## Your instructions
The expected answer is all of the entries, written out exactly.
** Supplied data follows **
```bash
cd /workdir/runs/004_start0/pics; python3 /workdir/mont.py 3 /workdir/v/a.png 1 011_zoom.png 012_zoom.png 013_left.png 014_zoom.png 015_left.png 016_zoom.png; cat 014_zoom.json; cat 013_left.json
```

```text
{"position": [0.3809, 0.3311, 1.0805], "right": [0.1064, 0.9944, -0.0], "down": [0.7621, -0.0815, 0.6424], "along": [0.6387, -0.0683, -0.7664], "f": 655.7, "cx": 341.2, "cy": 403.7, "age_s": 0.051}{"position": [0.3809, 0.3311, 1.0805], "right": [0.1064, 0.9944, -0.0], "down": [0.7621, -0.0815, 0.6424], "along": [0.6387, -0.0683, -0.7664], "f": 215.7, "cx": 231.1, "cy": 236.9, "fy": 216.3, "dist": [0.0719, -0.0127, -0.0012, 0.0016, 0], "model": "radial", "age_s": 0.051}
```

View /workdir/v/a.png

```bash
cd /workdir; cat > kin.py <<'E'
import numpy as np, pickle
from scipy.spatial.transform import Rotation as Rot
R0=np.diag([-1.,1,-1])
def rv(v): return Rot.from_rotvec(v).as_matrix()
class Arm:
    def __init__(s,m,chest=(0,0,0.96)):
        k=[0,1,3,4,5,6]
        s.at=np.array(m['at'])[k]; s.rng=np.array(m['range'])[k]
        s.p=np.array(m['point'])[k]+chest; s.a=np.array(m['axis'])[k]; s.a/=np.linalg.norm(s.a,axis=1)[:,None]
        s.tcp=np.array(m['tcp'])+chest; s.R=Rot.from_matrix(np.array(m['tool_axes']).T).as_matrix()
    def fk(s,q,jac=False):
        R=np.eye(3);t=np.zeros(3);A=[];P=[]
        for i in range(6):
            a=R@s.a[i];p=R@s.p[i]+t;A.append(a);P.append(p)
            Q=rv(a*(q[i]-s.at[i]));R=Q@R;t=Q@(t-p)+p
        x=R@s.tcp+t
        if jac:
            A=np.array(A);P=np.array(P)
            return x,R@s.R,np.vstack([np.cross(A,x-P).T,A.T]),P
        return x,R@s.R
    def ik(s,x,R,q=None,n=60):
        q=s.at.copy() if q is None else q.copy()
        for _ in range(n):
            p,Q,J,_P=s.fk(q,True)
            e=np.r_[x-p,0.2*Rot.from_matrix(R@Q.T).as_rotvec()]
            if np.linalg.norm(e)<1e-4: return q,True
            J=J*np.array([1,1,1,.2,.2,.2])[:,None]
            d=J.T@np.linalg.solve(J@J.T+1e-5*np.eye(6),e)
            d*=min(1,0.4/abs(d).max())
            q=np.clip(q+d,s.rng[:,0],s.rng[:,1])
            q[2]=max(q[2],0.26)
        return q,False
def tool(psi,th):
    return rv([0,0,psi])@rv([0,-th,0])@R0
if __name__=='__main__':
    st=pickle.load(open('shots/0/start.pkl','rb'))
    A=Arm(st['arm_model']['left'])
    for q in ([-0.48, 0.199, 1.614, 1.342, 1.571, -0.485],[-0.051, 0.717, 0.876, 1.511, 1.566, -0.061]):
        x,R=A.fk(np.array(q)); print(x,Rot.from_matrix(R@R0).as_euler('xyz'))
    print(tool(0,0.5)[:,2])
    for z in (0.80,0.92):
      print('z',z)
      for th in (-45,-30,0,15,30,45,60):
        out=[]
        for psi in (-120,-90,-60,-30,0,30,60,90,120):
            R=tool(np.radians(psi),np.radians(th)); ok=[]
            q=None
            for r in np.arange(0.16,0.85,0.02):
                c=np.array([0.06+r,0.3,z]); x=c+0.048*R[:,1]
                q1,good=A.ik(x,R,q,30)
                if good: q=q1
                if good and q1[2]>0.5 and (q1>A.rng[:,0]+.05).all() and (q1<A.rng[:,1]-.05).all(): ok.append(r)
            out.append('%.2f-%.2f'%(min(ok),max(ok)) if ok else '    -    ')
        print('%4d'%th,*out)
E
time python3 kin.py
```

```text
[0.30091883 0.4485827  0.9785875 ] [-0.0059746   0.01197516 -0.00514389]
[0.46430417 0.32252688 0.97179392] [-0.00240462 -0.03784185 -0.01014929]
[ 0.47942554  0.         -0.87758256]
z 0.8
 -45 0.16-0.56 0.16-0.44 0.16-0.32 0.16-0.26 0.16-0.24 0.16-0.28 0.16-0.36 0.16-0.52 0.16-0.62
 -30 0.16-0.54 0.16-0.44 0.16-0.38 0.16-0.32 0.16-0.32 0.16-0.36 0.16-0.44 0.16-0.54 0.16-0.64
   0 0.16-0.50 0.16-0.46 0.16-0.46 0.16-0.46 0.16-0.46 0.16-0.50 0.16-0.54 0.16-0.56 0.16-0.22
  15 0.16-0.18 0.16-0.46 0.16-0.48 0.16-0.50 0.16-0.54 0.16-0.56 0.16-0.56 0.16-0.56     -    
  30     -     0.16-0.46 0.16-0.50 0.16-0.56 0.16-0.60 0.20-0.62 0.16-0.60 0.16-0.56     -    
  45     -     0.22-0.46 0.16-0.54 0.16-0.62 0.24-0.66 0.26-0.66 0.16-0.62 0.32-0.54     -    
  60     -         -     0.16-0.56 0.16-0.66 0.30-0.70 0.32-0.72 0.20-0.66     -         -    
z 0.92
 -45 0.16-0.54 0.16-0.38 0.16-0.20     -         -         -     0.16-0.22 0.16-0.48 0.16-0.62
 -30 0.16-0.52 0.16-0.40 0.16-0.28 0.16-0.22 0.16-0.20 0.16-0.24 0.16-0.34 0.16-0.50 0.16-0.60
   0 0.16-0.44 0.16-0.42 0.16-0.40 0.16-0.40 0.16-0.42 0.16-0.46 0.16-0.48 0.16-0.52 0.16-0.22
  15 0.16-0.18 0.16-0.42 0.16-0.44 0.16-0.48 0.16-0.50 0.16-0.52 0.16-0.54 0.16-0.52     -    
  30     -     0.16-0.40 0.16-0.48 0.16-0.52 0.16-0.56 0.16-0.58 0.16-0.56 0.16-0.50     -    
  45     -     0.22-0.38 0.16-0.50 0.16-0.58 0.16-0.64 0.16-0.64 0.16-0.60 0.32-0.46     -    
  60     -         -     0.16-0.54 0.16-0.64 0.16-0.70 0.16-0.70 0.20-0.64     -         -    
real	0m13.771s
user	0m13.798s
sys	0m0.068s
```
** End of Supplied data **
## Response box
```bash
cd /workdir/runs/004_start0/pics; python3 /workdir/mont.py 3 /workdir/v/a.png 1 011_zoom.png 012_zoom.png 013_left.png 014_zoom.png 015_left.png 016_zoom.png; cat 014_zoom.json; cat 013_left.json
```

```text
{"position": [0.3809, 0.3311, 1.0805], "right": [0.1064, 0.9944, -0.0], "down": [0.7621, -0.0815, 0.6424], "along": [0.6387, -0.0683, -0.7664], "f": 655.7, "cx": 341.2, "cy": 403.7, "age_s": 0.051}{"position": [0.3809, 0.3311, 1.0805], "right": [0.1064, 0.9944, -0.0], "down": [0.7621, -0.0815, 0.6424], "along": [0.6387, -0.0683, -0.7664], "f": 215.7, "cx": 231.1, "cy": 236.9, "fy": 216.3, "dist": [0.0719, -0.0127, -0.0012, 0.0016, 0], "model": "radial", "age_s": 0.051}
```

View /workdir/v/a.png

```bash
cd /workdir; cat > kin.py <<'E'
import numpy as np, pickle
from scipy.spatial.transform import Rotation as Rot
R0=np.diag([-1.,1,-1])
def rv(v): return Rot.from_rotvec(v).as_matrix()
class Arm:
    def __init__(s,m,chest=(0,0,0.96)):
        k=[0,1,3,4,5,6]
        s.at=np.array(m['at'])[k]; s.rng=np.array(m['range'])[k]
        s.p=np.array(m['point'])[k]+chest; s.a=np.array(m['axis'])[k]; s.a/=np.linalg.norm(s.a,axis=1)[:,None]
        s.tcp=np.array(m['tcp'])+chest; s.R=Rot.from_matrix(np.array(m['tool_axes']).T).as_matrix()
    def fk(s,q,jac=False):
        R=np.eye(3);t=np.zeros(3);A=[];P=[]
        for i in range(6):
            a=R@s.a[i];p=R@s.p[i]+t;A.append(a);P.append(p)
            Q=rv(a*(q[i]-s.at[i]));R=Q@R;t=Q@(t-p)+p
        x=R@s.tcp+t
        if jac:
            A=np.array(A);P=np.array(P)
            return x,R@s.R,np.vstack([np.cross(A,x-P).T,A.T]),P
        return x,R@s.R
    def ik(s,x,R,q=None,n=60):
        q=s.at.copy() if q is None else q.copy()
        for _ in range(n):
            p,Q,J,_P=s.fk(q,True)
            e=np.r_[x-p,0.2*Rot.from_matrix(R@Q.T).as_rotvec()]
            if np.linalg.norm(e)<1e-4: return q,True
            J=J*np.array([1,1,1,.2,.2,.2])[:,None]
            d=J.T@np.linalg.solve(J@J.T+1e-5*np.eye(6),e)
            d*=min(1,0.4/abs(d).max())
            q=np.clip(q+d,s.rng[:,0],s.rng[:,1])
            q[2]=max(q[2],0.26)
        return q,False
def tool(psi,th):
    return rv([0,0,psi])@rv([0,-th,0])@R0
if __name__=='__main__':
    st=pickle.load(open('shots/0/start.pkl','rb'))
    A=Arm(st['arm_model']['left'])
    for q in ([-0.48, 0.199, 1.614, 1.342, 1.571, -0.485],[-0.051, 0.717, 0.876, 1.511, 1.566, -0.061]):
        x,R=A.fk(np.array(q)); print(x,Rot.from_matrix(R@R0).as_euler('xyz'))
    print(tool(0,0.5)[:,2])
    for z in (0.80,0.92):
      print('z',z)
      for th in (-45,-30,0,15,30,45,60):
        out=[]
        for psi in (-120,-90,-60,-30,0,30,60,90,120):
            R=tool(np.radians(psi),np.radians(th)); ok=[]
            q=None
            for r in np.arange(0.16,0.85,0.02):
                c=np.array([0.06+r,0.3,z]); x=c+0.048*R[:,1]
                q1,good=A.ik(x,R,q,30)
                if good: q=q1
                if good and q1[2]>0.5 and (q1>A.rng[:,0]+.05).all() and (q1<A.rng[:,1]-.05).all(): ok.append(r)
            out.append('%.2f-%.2f'%(min(ok),max(ok)) if ok else '    -    ')
        print('%4d'%th,*out)
E
time python3 kin.py
```

```text
[0.30091883 0.4485827  0.9785875 ] [-0.0059746   0.01197516 -0.00514389]
[0.46430417 0.32252688 0.97179392] [-0.00240462 -0.03784185 -0.01014929]
[ 0.47942554  0.         -0.87758256]
z 0.8
 -45 0.16-0.56 0.16-0.44 0.16-0.32 0.16-0.26 0.16-0.24 0.16-0.28 0.16-0.36 0.16-0.52 0.16-0.62
 -30 0.16-0.54 0.16-0.44 0.16-0.38 0.16-0.32 0.16-0.32 0.16-0.36 0.16-0.44 0.16-0.54 0.16-0.64
   0 0.16-0.50 0.16-0.46 0.16-0.46 0.16-0.46 0.16-0.46 0.16-0.50 0.16-0.54 0.16-0.56 0.16-0.22
  15 0.16-0.18 0.16-0.46 0.16-0.48 0.16-0.50 0.16-0.54 0.16-0.56 0.16-0.56 0.16-0.56     -    
  30     -     0.16-0.46 0.16-0.50 0.16-0.56 0.16-0.60 0.20-0.62 0.16-0.60 0.16-0.56     -    
  45     -     0.22-0.46 0.16-0.54 0.16-0.62 0.24-0.66 0.26-0.66 0.16-0.62 0.32-0.54     -    
  60     -         -     0.16-0.56 0.16-0.66 0.30-0.70 0.32-0.72 0.20-0.66     -         -    
z 0.92
 -45 0.16-0.54 0.16-0.38 0.16-0.20     -         -         -     0.16-0.22 0.16-0.48 0.16-0.62
 -30 0.16-0.52 0.16-0.40 0.16-0.28 0.16-0.22 0.16-0.20 0.16-0.24 0.16-0.34 0.16-0.50 0.16-0.60
   0 0.16-0.44 0.16-0.42 0.16-0.40 0.16-0.40 0.16-0.42 0.16-0.46 0.16-0.48 0.16-0.52 0.16-0.22
  15 0.16-0.18 0.16-0.42 0.16-0.44 0.16-0.48 0.16-0.50 0.16-0.52 0.16-0.54 0.16-0.52     -    
  30     -     0.16-0.40 0.16-0.48 0.16-0.52 0.16-0.56 0.16-0.58 0.16-0.56 0.16-0.50     -    
  45     -     0.22-0.38 0.16-0.50 0.16-0.58 0.16-0.64 0.16-0.64 0.16-0.60 0.32-0.46     -    
  60     -         -     0.16-0.54 0.16-0.64 0.16-0.70 0.16-0.70 0.20-0.64     -         -    
real	0m13.771s
user	0m13.798s
sys	0m0.068s
```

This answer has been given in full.